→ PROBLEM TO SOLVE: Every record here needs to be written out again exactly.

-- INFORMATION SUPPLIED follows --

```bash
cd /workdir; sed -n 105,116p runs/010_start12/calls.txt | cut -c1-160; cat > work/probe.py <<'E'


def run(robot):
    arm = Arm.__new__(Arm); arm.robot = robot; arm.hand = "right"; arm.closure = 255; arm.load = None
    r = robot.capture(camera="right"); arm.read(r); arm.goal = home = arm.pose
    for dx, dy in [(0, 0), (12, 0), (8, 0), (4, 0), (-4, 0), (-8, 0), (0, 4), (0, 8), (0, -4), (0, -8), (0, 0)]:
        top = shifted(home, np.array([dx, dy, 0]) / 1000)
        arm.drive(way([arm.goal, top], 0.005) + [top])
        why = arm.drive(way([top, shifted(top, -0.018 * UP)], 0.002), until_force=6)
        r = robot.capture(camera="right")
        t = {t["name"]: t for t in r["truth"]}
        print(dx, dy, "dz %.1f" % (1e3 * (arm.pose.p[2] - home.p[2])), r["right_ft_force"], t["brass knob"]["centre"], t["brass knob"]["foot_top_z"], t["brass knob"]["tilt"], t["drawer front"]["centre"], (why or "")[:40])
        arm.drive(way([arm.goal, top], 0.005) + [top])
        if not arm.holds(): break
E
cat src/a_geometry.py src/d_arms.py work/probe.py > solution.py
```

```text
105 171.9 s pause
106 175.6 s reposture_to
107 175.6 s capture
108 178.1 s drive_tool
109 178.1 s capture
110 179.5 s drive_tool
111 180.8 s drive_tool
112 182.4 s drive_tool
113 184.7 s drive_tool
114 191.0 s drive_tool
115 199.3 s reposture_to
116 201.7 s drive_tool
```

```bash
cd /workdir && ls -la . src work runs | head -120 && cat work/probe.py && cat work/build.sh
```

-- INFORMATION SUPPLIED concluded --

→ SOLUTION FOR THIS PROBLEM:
```bash
cd /workdir; sed -n 105,116p runs/010_start12/calls.txt | cut -c1-160; cat > work/probe.py <<'E'


def run(robot):
    arm = Arm.__new__(Arm); arm.robot = robot; arm.hand = "right"; arm.closure = 255; arm.load = None
    r = robot.capture(camera="right"); arm.read(r); arm.goal = home = arm.pose
    for dx, dy in [(0, 0), (12, 0), (8, 0), (4, 0), (-4, 0), (-8, 0), (0, 4), (0, 8), (0, -4), (0, -8), (0, 0)]:
        top = shifted(home, np.array([dx, dy, 0]) / 1000)
        arm.drive(way([arm.goal, top], 0.005) + [top])
        why = arm.drive(way([top, shifted(top, -0.018 * UP)], 0.002), until_force=6)
        r = robot.capture(camera="right")
        t = {t["name"]: t for t in r["truth"]}
        print(dx, dy, "dz %.1f" % (1e3 * (arm.pose.p[2] - home.p[2])), r["right_ft_force"], t["brass knob"]["centre"], t["brass knob"]["foot_top_z"], t["brass knob"]["tilt"], t["drawer front"]["centre"], (why or "")[:40])
        arm.drive(way([arm.goal, top], 0.005) + [top])
        if not arm.holds(): break
E
cat src/a_geometry.py src/d_arms.py work/probe.py > solution.py
```

```text
105 171.9 s pause
106 175.6 s reposture_to
107 175.6 s capture
108 178.1 s drive_tool
109 178.1 s capture
110 179.5 s drive_tool
111 180.8 s drive_tool
112 182.4 s drive_tool
113 184.7 s drive_tool
114 191.0 s drive_tool
115 199.3 s reposture_to
116 201.7 s drive_tool
```

```bash
cd /workdir && ls -la . src work runs | head -120 && cat work/probe.py && cat work/build.sh
```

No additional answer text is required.